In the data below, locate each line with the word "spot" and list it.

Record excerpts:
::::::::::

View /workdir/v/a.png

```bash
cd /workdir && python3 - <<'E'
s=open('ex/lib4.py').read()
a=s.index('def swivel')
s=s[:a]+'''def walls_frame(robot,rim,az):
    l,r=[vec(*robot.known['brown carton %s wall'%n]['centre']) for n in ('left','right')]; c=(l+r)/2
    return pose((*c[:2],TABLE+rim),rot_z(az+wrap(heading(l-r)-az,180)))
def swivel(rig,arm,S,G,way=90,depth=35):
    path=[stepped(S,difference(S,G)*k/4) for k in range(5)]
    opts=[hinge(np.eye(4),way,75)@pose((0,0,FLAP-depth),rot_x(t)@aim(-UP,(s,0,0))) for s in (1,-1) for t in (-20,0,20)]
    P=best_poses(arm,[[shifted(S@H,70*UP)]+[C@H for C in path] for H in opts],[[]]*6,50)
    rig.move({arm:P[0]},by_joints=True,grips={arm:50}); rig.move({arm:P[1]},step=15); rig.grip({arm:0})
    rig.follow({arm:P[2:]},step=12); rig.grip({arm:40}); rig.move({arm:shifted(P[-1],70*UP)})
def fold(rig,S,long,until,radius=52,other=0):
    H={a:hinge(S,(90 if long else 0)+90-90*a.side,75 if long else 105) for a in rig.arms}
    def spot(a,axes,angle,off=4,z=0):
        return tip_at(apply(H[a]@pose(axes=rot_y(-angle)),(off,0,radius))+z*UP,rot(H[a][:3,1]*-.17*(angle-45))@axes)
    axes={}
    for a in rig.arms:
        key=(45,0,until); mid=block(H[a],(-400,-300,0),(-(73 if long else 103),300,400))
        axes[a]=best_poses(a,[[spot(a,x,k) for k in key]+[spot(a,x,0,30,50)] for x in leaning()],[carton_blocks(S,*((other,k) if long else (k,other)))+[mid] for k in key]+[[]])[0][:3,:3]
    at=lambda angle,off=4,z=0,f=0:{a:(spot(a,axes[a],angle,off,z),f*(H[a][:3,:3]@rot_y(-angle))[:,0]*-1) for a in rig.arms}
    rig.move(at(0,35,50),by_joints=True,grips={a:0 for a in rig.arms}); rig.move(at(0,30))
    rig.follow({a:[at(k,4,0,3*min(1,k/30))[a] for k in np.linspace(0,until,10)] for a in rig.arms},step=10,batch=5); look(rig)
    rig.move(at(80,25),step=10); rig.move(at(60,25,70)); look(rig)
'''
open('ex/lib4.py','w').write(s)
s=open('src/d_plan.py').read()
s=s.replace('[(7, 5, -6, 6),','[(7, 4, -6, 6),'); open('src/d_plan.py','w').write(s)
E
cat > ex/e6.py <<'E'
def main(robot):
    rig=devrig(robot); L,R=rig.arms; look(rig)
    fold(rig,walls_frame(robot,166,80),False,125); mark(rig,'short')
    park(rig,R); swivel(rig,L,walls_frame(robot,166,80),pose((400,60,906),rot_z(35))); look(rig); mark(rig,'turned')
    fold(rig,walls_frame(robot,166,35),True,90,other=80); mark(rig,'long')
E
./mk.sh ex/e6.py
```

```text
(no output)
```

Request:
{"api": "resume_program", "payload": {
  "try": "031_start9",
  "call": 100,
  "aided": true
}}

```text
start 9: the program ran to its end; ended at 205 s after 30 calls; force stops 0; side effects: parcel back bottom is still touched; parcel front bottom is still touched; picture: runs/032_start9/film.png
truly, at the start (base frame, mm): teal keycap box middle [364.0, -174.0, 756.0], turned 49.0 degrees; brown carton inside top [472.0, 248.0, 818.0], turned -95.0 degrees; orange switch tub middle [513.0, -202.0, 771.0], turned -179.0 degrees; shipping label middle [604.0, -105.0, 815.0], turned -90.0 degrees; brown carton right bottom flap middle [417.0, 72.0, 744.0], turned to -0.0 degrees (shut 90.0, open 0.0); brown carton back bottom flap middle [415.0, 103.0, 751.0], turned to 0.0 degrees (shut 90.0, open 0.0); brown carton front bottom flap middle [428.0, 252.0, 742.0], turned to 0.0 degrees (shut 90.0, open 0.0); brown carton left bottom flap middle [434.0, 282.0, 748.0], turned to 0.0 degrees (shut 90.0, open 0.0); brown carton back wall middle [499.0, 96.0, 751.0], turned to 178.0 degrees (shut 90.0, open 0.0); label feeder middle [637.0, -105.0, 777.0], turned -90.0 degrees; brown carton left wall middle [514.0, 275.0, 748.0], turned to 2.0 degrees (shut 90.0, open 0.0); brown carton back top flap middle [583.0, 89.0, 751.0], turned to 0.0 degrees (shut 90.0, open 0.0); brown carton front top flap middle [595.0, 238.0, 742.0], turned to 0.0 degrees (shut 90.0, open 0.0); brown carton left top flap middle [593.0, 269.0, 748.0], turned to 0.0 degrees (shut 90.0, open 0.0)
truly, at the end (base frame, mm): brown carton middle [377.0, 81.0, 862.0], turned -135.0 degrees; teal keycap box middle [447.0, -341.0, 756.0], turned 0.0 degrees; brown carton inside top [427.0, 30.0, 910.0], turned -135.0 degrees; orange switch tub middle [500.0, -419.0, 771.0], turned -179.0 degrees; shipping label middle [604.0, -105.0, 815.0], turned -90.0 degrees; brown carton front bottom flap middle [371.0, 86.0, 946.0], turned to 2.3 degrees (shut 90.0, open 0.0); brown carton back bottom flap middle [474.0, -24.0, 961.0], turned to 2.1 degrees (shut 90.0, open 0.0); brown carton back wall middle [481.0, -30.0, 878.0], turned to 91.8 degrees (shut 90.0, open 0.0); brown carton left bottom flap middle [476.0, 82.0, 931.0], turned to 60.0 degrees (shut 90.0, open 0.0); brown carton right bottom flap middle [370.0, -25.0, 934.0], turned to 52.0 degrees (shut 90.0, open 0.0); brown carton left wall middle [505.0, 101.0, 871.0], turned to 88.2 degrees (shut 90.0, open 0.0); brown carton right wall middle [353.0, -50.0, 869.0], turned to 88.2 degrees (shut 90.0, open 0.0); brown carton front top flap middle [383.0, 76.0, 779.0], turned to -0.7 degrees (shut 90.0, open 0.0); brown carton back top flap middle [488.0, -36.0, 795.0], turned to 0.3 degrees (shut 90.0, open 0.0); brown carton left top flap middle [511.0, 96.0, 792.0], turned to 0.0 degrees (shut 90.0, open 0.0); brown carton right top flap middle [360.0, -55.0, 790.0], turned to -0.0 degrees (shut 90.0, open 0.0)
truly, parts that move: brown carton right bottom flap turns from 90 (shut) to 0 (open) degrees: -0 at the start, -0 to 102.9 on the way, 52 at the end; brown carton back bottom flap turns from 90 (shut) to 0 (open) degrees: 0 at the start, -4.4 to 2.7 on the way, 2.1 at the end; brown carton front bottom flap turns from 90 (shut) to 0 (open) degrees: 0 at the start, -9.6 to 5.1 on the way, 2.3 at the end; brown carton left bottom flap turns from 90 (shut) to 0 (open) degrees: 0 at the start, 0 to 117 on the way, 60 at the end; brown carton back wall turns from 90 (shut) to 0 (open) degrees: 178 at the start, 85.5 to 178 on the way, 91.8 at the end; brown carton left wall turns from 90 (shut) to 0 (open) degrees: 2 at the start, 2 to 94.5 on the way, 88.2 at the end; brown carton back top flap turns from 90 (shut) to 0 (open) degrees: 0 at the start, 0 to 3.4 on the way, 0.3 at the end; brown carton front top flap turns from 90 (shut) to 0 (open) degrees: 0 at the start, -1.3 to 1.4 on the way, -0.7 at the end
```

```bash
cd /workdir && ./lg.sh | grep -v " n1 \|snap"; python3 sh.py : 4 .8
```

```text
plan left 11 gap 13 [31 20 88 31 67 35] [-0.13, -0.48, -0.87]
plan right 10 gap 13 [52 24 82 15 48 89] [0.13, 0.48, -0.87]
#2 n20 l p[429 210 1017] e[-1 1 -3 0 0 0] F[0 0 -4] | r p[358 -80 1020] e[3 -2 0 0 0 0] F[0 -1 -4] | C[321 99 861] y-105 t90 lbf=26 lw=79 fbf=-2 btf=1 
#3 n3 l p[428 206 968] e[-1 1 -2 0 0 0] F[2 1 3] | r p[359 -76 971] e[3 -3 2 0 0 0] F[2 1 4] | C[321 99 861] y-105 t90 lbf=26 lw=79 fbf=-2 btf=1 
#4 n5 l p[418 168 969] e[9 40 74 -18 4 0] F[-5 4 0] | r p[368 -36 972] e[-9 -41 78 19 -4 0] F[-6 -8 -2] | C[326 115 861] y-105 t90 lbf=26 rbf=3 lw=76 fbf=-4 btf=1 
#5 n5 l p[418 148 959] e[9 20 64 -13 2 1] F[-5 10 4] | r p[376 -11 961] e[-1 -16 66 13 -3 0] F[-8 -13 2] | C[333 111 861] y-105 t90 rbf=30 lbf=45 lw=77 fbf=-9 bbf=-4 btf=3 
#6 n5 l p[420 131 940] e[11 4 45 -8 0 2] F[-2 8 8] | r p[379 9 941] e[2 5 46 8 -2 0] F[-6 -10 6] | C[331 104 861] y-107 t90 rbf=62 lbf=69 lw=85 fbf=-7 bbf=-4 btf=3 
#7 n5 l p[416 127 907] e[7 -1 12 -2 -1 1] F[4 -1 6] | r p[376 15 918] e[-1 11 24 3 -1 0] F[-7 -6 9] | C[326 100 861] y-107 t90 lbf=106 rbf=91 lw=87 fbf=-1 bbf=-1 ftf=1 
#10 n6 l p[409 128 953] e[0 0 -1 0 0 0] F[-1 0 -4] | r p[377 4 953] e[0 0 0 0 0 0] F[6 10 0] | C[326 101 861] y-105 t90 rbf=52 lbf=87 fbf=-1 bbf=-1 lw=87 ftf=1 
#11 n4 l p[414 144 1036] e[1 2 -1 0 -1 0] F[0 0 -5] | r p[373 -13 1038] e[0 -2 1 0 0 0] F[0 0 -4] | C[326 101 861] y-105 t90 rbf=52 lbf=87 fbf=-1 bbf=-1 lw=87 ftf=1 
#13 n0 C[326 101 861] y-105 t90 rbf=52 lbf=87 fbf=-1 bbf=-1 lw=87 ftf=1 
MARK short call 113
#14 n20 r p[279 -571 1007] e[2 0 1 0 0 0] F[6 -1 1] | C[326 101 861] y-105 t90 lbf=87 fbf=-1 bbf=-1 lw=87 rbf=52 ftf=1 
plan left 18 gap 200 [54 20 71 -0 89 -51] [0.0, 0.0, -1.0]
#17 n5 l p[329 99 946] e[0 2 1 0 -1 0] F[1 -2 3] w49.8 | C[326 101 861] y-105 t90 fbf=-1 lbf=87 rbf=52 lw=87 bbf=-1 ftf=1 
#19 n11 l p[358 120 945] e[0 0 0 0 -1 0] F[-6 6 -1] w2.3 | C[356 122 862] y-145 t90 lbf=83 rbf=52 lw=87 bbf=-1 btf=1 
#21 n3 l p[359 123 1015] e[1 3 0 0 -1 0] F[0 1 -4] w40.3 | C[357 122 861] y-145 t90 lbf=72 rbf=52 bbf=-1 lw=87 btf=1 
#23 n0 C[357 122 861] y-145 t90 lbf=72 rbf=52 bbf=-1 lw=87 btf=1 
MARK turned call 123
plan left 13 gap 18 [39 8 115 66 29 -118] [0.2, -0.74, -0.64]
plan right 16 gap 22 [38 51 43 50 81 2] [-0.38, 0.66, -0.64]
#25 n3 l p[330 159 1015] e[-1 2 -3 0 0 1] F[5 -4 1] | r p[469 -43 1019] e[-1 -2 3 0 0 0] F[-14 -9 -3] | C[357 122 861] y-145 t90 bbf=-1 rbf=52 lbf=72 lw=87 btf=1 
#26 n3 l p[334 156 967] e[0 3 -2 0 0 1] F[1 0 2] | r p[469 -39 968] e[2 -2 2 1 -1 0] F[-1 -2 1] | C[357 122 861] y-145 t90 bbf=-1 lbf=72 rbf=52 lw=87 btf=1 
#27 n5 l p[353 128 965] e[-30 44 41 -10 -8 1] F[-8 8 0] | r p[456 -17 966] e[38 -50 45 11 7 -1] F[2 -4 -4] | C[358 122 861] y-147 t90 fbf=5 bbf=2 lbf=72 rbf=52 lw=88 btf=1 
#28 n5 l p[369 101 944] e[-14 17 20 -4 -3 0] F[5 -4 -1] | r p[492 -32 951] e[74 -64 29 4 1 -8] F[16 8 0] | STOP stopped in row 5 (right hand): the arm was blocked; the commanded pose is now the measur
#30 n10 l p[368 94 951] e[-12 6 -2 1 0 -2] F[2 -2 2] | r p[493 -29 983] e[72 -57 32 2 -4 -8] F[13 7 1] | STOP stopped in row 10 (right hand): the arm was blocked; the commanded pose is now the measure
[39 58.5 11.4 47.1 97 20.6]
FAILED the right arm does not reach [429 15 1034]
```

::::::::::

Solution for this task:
    def spot(a,axes,angle,off=4,z=0):
        axes[a]=best_poses(a,[[spot(a,x,k) for k in key]+[spot(a,x,0,30,50)] for x in leaning()],[carton_blocks(S,*((other,k) if long else (k,other)))+[mid] for k in key]+[[]])[0][:3,:3]
    at=lambda angle,off=4,z=0,f=0:{a:(spot(a,axes[a],angle,off,z),f*(H[a][:3,:3]@rot_y(-angle))[:,0]*-1) for a in rig.arms}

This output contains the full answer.